No, you mean psychothrupy.

FENEMY

No, no, it is psychothripy.

SUMMERS

Gentlemen, you mean psychotherapy.

ALL

Well, it doesn’t matter. It’s thought, anyway—something snappy and new. And Augustus Thomas is the only American playwright who thinks.

DIXON

Did you notice that reference to the “sweet and noble mother”? I think Roi Cooper Megrue wrote it—and I don’t like Megrue. He’s too fat looking. I think the play is punk.

HILL

But that third act attempted seduction climax sounds to me like Sheldon.

DIXON

(quickly)

Oh, then the play’s all right!

HILL

But we must remember that Sheldon is a young man and that he is a Harvard graduate.
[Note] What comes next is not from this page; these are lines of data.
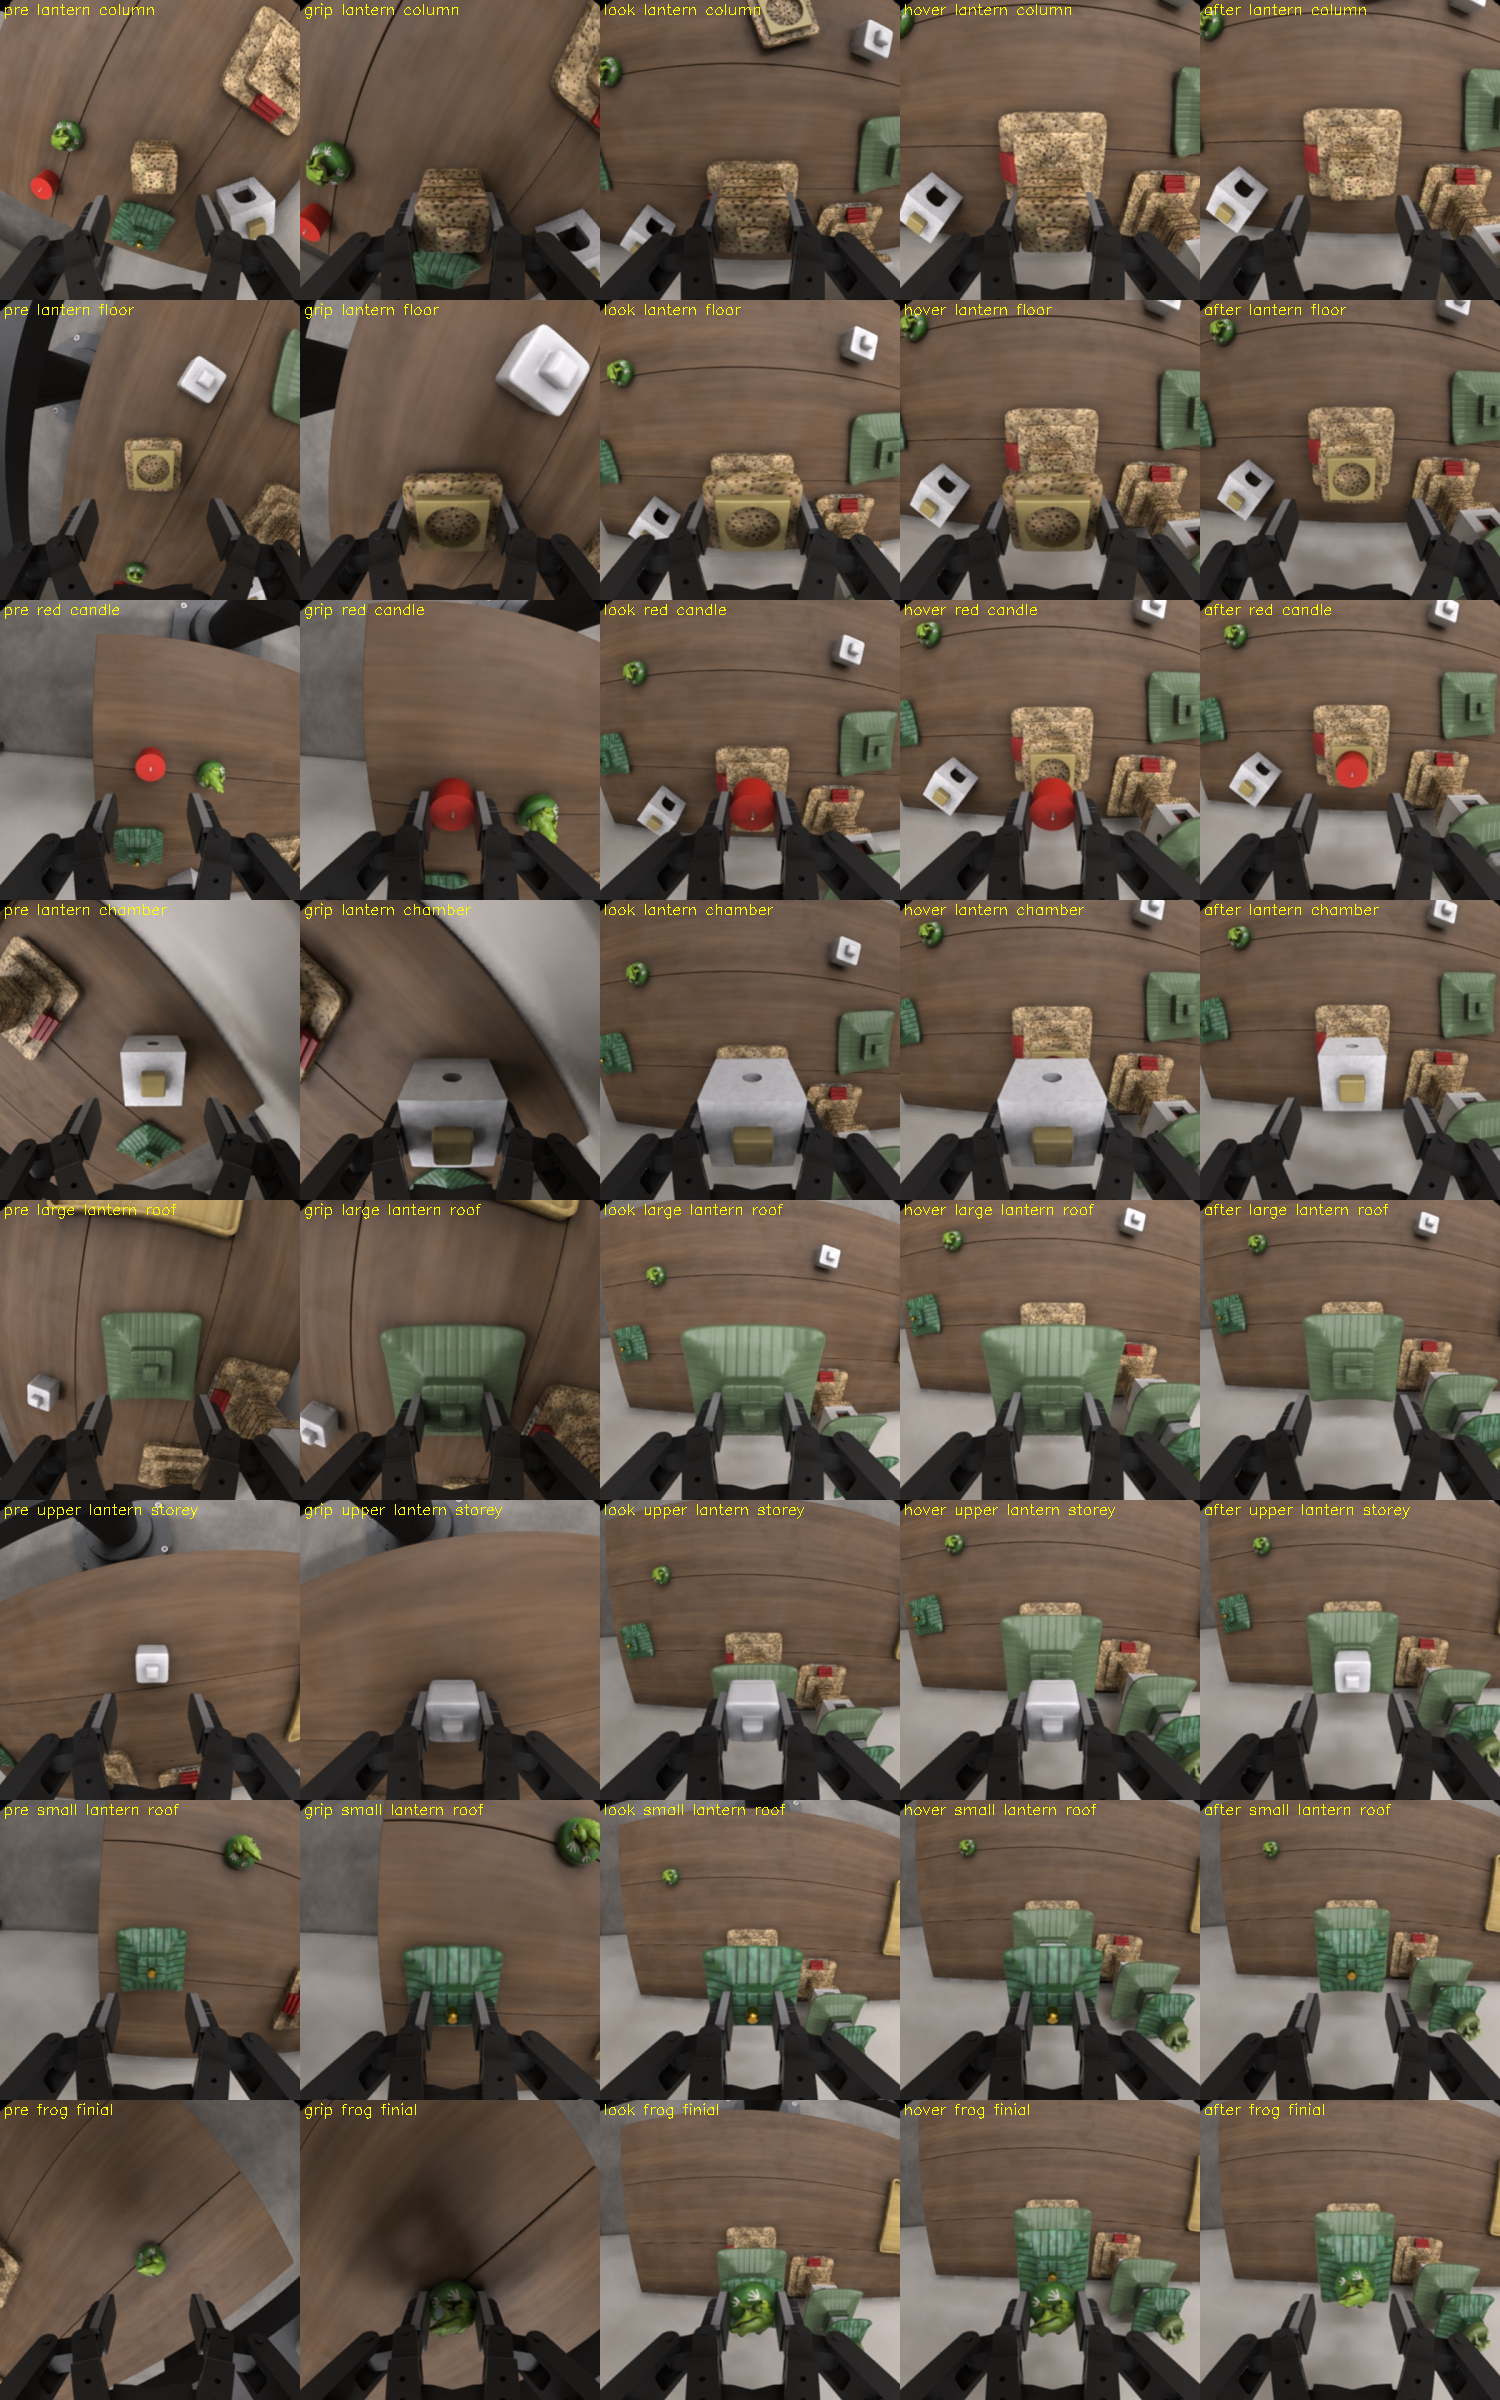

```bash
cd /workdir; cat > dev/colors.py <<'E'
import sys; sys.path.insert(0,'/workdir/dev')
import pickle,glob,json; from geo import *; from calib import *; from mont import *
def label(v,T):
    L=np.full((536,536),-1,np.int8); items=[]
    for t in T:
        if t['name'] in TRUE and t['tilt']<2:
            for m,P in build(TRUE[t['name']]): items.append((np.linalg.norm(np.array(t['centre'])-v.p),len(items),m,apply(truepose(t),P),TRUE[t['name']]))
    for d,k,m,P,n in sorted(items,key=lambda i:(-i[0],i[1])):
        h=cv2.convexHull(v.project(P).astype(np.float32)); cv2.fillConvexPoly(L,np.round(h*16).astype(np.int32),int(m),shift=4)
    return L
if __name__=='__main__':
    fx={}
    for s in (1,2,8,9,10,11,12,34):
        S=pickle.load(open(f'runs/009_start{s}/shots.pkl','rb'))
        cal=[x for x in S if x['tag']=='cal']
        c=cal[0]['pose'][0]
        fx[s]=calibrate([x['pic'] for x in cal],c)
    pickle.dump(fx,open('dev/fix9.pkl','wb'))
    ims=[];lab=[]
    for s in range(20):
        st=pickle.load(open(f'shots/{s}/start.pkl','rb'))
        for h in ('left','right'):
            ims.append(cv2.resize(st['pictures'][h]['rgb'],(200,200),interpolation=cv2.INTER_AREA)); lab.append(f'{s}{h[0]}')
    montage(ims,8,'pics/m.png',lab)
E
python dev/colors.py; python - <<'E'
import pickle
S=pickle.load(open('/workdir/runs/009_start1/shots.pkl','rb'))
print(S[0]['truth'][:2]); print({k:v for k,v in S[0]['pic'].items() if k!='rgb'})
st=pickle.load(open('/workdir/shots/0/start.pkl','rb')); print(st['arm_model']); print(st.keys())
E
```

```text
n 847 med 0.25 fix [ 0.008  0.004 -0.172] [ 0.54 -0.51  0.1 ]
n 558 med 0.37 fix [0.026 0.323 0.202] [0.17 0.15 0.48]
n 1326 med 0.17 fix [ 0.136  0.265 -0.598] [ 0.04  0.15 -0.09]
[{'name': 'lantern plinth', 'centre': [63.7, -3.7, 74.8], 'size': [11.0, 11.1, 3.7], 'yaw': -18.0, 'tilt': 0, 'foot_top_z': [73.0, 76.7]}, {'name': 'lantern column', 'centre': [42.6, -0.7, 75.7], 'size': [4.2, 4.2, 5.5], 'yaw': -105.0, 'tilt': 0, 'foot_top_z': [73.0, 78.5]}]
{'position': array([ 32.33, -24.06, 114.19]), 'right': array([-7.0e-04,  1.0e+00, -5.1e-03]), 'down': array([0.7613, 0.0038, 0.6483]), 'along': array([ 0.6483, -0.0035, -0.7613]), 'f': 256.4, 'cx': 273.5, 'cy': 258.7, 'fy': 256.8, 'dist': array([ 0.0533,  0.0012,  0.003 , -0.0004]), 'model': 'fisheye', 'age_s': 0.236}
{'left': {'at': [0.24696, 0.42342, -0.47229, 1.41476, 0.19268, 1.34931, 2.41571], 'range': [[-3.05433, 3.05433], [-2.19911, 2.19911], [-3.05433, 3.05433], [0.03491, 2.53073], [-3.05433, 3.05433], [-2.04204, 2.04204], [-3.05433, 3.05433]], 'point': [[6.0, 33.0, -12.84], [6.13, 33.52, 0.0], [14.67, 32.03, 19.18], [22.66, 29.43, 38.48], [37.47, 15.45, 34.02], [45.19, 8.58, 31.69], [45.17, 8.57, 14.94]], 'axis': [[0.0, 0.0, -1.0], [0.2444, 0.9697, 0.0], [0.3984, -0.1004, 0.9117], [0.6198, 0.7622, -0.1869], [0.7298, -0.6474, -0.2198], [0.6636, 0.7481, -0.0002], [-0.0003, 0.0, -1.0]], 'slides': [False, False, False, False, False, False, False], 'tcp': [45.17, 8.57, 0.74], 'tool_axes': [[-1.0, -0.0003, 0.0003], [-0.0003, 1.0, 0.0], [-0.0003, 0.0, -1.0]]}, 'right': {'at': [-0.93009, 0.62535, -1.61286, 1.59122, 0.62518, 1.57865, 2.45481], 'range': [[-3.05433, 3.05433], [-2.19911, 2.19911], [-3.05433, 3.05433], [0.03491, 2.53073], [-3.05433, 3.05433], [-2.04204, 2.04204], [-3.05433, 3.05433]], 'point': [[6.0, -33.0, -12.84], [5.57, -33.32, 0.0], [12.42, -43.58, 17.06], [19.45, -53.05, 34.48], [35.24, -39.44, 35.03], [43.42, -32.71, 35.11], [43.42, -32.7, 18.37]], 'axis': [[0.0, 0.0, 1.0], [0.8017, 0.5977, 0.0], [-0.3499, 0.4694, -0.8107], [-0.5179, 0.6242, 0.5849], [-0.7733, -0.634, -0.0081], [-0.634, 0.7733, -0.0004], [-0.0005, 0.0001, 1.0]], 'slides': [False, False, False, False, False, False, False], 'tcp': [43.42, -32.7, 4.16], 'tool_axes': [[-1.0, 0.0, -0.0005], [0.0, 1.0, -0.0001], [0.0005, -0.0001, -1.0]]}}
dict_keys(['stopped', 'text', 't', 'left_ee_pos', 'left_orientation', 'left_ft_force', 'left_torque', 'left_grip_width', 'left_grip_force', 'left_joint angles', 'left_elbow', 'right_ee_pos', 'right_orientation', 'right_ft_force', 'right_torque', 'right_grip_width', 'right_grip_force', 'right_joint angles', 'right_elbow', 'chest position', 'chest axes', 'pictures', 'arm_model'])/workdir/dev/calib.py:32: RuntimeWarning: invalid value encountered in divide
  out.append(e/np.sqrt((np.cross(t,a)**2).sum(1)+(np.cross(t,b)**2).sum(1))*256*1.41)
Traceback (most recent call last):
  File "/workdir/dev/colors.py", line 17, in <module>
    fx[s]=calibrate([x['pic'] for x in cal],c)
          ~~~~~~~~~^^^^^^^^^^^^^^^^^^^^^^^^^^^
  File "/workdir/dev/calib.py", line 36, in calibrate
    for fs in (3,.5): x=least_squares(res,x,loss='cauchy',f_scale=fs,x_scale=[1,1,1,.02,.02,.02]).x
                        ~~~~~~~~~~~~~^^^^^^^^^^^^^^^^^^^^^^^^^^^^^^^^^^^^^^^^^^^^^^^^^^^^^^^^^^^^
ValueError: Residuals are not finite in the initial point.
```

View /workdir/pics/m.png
He needs taking down a little.

DIXON

But he’s a good friend of my dear friend Mrs. ——. Anyway, if only Belasco——.

FENEMY

(interrupting)

Well, I’ve got to get down to the office and write my review.

(looking at watch)

It’s got to be in at twelve o’clock and it’s ten minutes of twelve now, and I’ve got to fill a column.

(exits)

HILL

Between us, Dixon, I personally enjoyed this play immensely; but professionally, I think it’s very bad.

DIXON

My idea exactly. Of course, if Belasco——.